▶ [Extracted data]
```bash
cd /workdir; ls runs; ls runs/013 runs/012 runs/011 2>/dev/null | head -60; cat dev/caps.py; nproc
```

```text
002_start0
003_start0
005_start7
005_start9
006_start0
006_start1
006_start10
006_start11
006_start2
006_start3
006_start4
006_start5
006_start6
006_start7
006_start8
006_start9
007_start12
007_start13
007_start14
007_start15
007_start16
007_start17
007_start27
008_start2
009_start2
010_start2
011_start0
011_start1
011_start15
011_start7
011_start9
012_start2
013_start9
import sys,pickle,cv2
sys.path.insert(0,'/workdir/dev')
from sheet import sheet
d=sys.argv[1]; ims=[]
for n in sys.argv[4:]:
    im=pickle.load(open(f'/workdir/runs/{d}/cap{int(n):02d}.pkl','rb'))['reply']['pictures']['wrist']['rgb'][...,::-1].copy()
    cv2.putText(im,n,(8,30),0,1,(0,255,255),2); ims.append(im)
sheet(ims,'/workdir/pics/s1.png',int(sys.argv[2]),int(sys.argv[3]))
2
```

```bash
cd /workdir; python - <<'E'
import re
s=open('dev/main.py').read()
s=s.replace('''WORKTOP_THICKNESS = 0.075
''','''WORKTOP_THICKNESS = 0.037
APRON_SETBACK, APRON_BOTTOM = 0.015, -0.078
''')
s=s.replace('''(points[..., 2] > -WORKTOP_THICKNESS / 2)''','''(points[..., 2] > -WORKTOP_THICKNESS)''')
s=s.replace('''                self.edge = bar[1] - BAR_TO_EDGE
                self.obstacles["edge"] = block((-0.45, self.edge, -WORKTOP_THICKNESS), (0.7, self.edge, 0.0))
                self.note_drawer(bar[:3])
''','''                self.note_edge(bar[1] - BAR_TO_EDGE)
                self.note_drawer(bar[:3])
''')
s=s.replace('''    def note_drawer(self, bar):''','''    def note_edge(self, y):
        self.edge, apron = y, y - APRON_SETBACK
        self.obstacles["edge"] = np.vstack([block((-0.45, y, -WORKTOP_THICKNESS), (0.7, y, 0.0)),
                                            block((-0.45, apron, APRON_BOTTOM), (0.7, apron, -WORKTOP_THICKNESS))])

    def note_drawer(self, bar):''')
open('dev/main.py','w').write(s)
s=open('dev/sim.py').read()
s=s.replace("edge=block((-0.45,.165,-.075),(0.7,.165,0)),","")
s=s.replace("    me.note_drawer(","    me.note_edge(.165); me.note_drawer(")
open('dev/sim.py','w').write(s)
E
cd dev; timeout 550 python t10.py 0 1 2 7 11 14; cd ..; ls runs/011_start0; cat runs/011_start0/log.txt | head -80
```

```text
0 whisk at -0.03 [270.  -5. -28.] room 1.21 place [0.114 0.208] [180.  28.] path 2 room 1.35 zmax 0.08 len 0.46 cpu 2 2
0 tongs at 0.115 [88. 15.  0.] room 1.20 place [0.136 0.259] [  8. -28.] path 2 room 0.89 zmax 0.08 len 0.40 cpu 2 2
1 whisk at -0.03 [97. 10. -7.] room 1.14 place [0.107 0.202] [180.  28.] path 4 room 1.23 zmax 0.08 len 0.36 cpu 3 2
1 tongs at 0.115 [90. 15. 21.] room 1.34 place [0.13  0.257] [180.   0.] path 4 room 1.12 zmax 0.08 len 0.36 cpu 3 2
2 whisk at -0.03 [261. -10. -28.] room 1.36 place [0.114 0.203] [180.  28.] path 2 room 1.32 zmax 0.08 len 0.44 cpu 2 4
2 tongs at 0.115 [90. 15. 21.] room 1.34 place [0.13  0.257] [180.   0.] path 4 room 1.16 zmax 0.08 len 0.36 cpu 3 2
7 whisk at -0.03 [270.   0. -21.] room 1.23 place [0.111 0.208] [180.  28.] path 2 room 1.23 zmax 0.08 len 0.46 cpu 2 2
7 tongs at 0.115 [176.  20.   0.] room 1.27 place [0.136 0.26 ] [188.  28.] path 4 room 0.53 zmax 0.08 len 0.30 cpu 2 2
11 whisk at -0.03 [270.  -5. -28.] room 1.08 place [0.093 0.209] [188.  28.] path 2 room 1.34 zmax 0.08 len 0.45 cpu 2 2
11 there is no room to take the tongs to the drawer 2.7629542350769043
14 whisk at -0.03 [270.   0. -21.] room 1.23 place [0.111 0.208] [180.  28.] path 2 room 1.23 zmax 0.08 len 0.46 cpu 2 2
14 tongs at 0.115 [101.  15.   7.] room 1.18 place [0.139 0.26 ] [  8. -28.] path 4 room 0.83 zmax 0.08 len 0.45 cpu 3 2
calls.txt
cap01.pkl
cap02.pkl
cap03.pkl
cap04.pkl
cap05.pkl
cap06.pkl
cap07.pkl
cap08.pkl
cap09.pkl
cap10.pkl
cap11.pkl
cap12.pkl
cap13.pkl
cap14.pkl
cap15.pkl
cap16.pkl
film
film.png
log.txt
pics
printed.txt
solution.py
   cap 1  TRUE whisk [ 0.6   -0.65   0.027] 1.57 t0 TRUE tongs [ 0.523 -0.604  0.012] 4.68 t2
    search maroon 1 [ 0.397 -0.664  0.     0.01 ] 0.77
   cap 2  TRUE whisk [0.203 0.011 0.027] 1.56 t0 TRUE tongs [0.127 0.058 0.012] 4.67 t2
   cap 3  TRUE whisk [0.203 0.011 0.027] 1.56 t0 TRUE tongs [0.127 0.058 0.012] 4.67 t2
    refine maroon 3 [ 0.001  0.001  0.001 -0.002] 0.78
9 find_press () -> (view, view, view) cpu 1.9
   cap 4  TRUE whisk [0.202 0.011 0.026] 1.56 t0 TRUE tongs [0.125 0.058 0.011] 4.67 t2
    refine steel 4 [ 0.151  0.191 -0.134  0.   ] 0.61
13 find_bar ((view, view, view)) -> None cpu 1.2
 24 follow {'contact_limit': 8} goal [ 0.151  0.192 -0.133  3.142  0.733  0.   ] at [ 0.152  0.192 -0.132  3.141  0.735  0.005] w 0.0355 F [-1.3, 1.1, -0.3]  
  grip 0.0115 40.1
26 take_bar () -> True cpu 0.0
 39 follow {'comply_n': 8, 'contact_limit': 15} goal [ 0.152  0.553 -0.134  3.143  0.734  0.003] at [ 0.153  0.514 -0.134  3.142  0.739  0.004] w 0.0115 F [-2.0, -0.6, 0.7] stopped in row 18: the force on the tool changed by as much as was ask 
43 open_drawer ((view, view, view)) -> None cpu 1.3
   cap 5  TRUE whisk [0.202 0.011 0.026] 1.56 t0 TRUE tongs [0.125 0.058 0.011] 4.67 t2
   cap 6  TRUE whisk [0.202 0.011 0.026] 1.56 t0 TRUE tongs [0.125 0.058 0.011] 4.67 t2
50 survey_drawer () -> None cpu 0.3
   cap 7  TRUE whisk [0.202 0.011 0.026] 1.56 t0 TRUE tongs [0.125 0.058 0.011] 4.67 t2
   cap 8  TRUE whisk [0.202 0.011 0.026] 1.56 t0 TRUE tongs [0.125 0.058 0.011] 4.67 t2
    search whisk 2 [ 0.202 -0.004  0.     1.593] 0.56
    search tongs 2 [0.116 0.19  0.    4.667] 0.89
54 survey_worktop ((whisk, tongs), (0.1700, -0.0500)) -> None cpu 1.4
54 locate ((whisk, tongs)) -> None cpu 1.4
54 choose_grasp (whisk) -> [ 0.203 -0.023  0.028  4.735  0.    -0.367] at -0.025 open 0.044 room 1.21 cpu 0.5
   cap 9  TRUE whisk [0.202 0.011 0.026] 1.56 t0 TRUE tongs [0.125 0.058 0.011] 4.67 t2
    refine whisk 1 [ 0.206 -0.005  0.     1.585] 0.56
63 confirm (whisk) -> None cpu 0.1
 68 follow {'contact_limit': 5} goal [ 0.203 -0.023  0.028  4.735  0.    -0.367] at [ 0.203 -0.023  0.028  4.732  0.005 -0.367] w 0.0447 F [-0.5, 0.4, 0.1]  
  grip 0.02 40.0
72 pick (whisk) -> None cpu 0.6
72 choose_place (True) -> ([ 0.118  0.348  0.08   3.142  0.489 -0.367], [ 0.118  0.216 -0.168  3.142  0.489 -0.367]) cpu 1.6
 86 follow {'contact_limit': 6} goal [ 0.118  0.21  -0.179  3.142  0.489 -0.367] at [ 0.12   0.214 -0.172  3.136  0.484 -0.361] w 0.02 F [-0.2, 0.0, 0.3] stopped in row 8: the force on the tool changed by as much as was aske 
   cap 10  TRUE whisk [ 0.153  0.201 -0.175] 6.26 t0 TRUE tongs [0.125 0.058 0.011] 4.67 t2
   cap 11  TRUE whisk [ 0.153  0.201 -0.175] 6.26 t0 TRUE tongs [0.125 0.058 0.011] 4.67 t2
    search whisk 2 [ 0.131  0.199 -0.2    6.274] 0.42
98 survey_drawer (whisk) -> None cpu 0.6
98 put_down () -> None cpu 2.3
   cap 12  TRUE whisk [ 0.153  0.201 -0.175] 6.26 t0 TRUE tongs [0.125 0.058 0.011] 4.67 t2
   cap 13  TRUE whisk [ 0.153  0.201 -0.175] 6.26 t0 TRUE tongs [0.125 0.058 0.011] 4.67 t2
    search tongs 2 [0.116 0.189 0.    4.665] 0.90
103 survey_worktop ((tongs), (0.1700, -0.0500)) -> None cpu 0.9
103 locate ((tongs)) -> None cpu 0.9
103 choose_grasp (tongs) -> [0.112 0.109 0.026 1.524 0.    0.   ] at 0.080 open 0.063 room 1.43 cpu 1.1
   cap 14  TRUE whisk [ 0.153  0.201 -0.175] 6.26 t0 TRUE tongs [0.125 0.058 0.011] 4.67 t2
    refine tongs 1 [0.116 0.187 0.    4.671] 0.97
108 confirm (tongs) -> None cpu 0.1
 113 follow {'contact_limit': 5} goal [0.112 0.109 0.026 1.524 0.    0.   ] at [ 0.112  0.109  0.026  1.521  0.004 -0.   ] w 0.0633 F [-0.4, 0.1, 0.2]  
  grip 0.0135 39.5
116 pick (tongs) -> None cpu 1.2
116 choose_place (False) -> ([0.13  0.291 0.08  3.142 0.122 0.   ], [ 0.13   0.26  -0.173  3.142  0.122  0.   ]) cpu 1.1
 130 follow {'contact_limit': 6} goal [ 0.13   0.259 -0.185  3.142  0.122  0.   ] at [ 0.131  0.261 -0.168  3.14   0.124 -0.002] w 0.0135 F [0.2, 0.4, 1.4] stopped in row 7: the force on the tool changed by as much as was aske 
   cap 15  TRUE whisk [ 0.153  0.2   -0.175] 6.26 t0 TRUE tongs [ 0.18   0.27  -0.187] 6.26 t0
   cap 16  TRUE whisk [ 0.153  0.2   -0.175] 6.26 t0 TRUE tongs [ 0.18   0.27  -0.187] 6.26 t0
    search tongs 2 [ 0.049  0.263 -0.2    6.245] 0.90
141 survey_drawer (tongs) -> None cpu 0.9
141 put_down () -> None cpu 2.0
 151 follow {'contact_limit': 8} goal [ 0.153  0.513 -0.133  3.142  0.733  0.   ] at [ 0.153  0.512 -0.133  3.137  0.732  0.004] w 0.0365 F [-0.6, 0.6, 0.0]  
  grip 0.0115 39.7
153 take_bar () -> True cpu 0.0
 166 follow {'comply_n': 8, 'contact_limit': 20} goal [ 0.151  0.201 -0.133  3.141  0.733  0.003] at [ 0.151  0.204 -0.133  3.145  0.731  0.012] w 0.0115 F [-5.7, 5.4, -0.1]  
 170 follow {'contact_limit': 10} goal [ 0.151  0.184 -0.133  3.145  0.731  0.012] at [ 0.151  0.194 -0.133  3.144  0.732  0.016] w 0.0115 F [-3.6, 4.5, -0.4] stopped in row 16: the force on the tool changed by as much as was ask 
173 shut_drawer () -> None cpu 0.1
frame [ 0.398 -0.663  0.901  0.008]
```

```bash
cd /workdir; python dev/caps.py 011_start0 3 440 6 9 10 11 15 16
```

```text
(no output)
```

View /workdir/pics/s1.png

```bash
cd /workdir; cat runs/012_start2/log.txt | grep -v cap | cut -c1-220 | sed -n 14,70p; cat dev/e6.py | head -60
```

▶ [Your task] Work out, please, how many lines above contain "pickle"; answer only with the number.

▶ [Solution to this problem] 2